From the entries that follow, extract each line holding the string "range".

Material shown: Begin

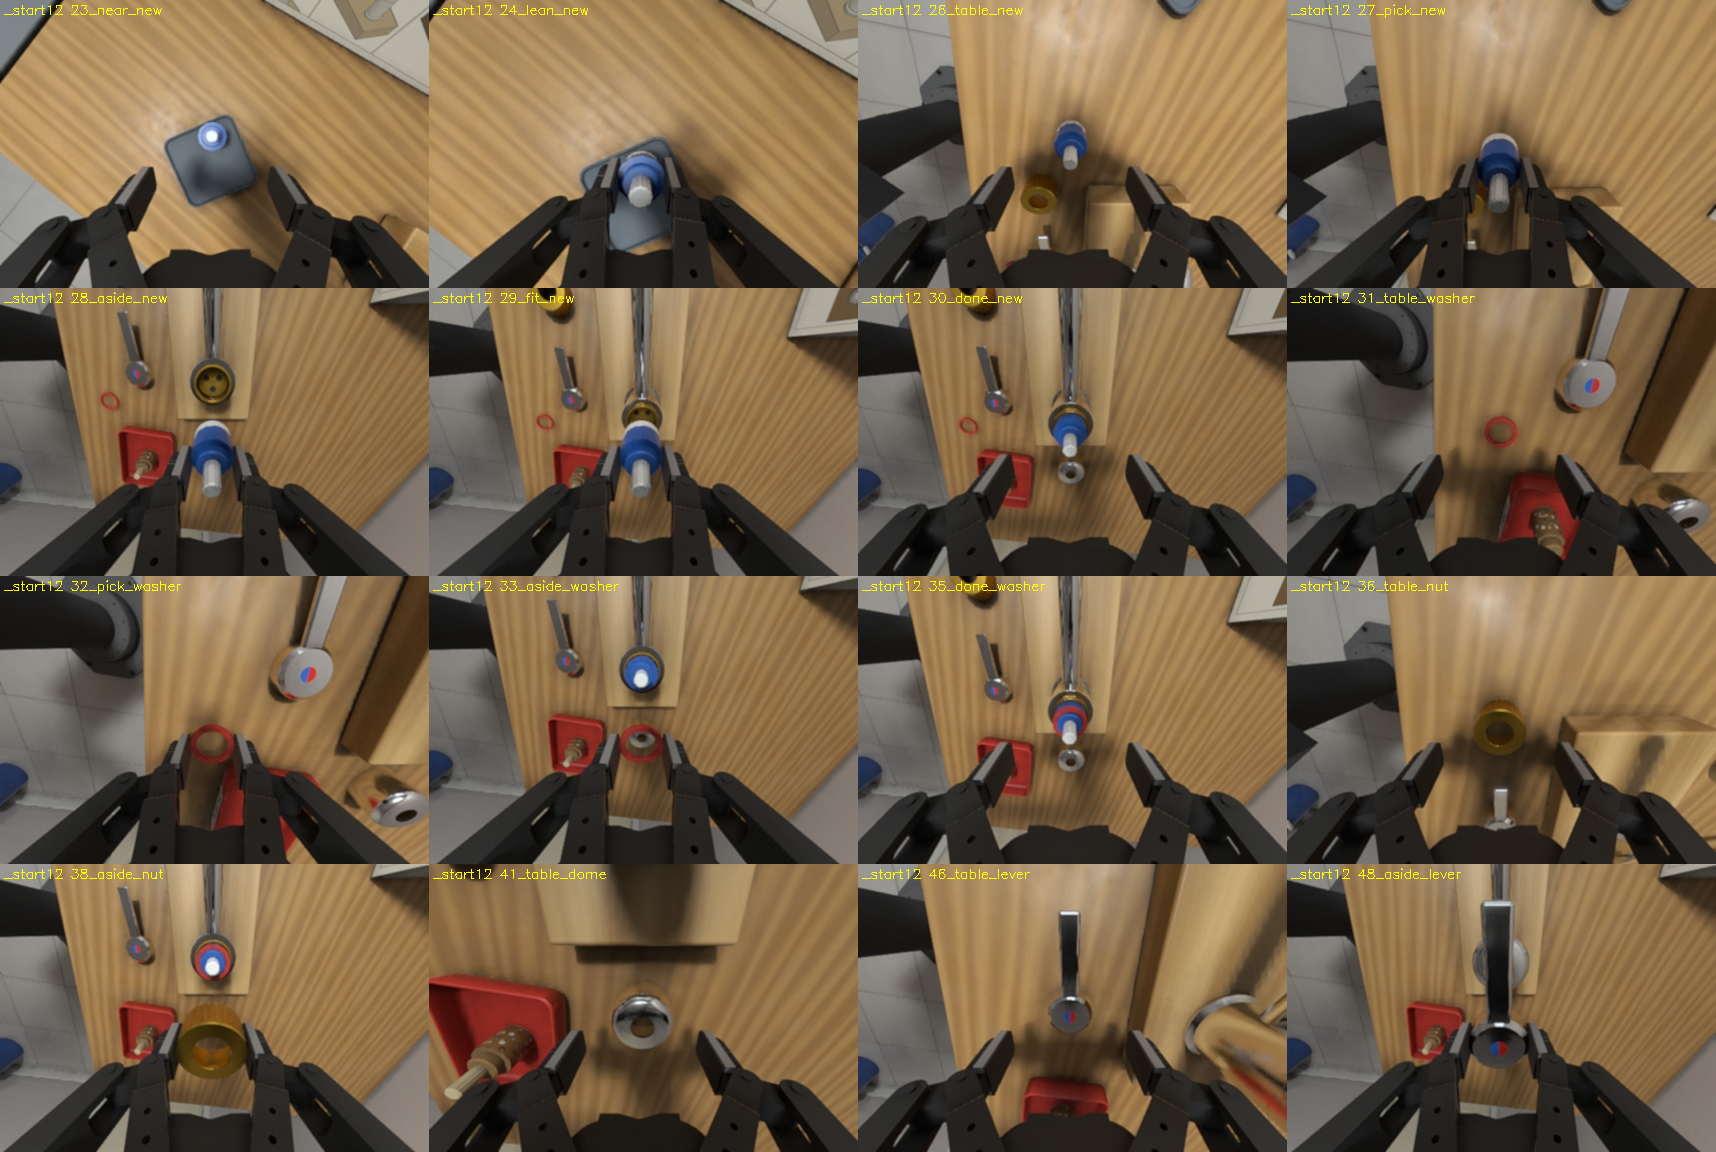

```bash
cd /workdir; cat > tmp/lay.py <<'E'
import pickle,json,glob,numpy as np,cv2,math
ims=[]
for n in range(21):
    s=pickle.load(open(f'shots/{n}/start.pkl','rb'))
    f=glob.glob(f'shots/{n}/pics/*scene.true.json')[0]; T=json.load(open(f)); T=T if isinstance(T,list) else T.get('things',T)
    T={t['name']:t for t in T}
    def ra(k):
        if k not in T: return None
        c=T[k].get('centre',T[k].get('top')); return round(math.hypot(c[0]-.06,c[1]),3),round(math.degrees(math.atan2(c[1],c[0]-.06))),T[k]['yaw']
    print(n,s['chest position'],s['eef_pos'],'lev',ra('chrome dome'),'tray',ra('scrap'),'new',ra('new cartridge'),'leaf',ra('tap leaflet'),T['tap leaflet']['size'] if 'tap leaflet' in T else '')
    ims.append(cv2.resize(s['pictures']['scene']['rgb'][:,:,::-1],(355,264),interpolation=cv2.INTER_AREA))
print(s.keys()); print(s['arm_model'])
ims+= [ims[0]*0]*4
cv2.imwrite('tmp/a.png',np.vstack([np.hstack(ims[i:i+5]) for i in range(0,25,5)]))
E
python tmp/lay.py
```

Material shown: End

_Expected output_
for n in range(21):
cv2.imwrite('tmp/a.png',np.vstack([np.hstack(ims[i:i+5]) for i in range(0,25,5)]))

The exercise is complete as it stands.